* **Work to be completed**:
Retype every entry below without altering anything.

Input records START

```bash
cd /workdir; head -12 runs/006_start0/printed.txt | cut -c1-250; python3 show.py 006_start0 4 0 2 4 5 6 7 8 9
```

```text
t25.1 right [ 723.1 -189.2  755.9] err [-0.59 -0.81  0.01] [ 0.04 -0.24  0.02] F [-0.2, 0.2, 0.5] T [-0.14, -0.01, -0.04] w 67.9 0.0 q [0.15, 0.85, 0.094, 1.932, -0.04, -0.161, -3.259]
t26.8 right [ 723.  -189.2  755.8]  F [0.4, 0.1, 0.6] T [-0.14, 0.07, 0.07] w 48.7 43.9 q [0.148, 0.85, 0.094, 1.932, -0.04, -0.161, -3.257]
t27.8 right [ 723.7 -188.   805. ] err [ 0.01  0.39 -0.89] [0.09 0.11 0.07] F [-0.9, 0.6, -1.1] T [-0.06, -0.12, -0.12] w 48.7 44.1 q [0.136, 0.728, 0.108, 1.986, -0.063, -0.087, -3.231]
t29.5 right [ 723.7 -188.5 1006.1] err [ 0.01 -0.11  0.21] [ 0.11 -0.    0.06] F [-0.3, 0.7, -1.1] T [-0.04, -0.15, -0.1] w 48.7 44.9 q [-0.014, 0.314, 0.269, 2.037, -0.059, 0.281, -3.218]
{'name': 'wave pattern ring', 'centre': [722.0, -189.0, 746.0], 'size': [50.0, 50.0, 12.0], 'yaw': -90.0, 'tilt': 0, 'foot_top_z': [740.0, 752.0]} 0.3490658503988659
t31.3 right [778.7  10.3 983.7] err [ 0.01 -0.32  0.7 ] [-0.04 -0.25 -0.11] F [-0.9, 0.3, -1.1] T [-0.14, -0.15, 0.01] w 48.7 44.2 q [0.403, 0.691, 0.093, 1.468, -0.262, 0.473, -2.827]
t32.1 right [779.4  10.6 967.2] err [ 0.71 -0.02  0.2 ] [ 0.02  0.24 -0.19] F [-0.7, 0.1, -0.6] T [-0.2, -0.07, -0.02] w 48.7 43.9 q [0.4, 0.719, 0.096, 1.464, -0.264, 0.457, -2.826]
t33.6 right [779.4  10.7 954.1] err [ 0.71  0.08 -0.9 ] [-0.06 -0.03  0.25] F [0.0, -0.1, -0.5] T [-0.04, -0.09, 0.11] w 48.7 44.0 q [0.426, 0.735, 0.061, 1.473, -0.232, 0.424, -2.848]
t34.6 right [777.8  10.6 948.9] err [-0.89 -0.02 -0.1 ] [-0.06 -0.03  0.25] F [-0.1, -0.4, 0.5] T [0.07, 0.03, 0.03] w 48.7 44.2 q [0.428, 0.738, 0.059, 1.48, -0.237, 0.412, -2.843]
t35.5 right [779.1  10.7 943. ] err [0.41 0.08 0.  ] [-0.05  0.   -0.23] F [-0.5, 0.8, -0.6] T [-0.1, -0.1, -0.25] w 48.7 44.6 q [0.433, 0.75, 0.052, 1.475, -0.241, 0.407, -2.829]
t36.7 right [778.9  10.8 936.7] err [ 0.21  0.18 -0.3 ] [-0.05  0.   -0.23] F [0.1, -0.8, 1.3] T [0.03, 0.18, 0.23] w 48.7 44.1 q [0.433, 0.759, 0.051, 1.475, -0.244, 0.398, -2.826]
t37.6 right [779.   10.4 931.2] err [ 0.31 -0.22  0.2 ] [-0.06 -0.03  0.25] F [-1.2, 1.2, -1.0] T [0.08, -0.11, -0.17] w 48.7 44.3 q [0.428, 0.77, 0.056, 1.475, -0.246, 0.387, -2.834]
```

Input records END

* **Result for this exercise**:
```bash
cd /workdir; head -12 runs/006_start0/printed.txt | cut -c1-250; python3 show.py 006_start0 4 0 2 4 5 6 7 8 9
```

```text
t25.1 right [ 723.1 -189.2  755.9] err [-0.59 -0.81  0.01] [ 0.04 -0.24  0.02] F [-0.2, 0.2, 0.5] T [-0.14, -0.01, -0.04] w 67.9 0.0 q [0.15, 0.85, 0.094, 1.932, -0.04, -0.161, -3.259]
t26.8 right [ 723.  -189.2  755.8]  F [0.4, 0.1, 0.6] T [-0.14, 0.07, 0.07] w 48.7 43.9 q [0.148, 0.85, 0.094, 1.932, -0.04, -0.161, -3.257]
t27.8 right [ 723.7 -188.   805. ] err [ 0.01  0.39 -0.89] [0.09 0.11 0.07] F [-0.9, 0.6, -1.1] T [-0.06, -0.12, -0.12] w 48.7 44.1 q [0.136, 0.728, 0.108, 1.986, -0.063, -0.087, -3.231]
t29.5 right [ 723.7 -188.5 1006.1] err [ 0.01 -0.11  0.21] [ 0.11 -0.    0.06] F [-0.3, 0.7, -1.1] T [-0.04, -0.15, -0.1] w 48.7 44.9 q [-0.014, 0.314, 0.269, 2.037, -0.059, 0.281, -3.218]
{'name': 'wave pattern ring', 'centre': [722.0, -189.0, 746.0], 'size': [50.0, 50.0, 12.0], 'yaw': -90.0, 'tilt': 0, 'foot_top_z': [740.0, 752.0]} 0.3490658503988659
t31.3 right [778.7  10.3 983.7] err [ 0.01 -0.32  0.7 ] [-0.04 -0.25 -0.11] F [-0.9, 0.3, -1.1] T [-0.14, -0.15, 0.01] w 48.7 44.2 q [0.403, 0.691, 0.093, 1.468, -0.262, 0.473, -2.827]
t32.1 right [779.4  10.6 967.2] err [ 0.71 -0.02  0.2 ] [ 0.02  0.24 -0.19] F [-0.7, 0.1, -0.6] T [-0.2, -0.07, -0.02] w 48.7 43.9 q [0.4, 0.719, 0.096, 1.464, -0.264, 0.457, -2.826]
t33.6 right [779.4  10.7 954.1] err [ 0.71  0.08 -0.9 ] [-0.06 -0.03  0.25] F [0.0, -0.1, -0.5] T [-0.04, -0.09, 0.11] w 48.7 44.0 q [0.426, 0.735, 0.061, 1.473, -0.232, 0.424, -2.848]
t34.6 right [777.8  10.6 948.9] err [-0.89 -0.02 -0.1 ] [-0.06 -0.03  0.25] F [-0.1, -0.4, 0.5] T [0.07, 0.03, 0.03] w 48.7 44.2 q [0.428, 0.738, 0.059, 1.48, -0.237, 0.412, -2.843]
t35.5 right [779.1  10.7 943. ] err [0.41 0.08 0.  ] [-0.05  0.   -0.23] F [-0.5, 0.8, -0.6] T [-0.1, -0.1, -0.25] w 48.7 44.6 q [0.433, 0.75, 0.052, 1.475, -0.241, 0.407, -2.829]
t36.7 right [778.9  10.8 936.7] err [ 0.21  0.18 -0.3 ] [-0.05  0.   -0.23] F [0.1, -0.8, 1.3] T [0.03, 0.18, 0.23] w 48.7 44.1 q [0.433, 0.759, 0.051, 1.475, -0.244, 0.398, -2.826]
t37.6 right [779.   10.4 931.2] err [ 0.31 -0.22  0.2 ] [-0.06 -0.03  0.25] F [-1.2, 1.2, -1.0] T [0.08, -0.11, -0.17] w 48.7 44.3 q [0.428, 0.77, 0.056, 1.475, -0.246, 0.387, -2.834]
```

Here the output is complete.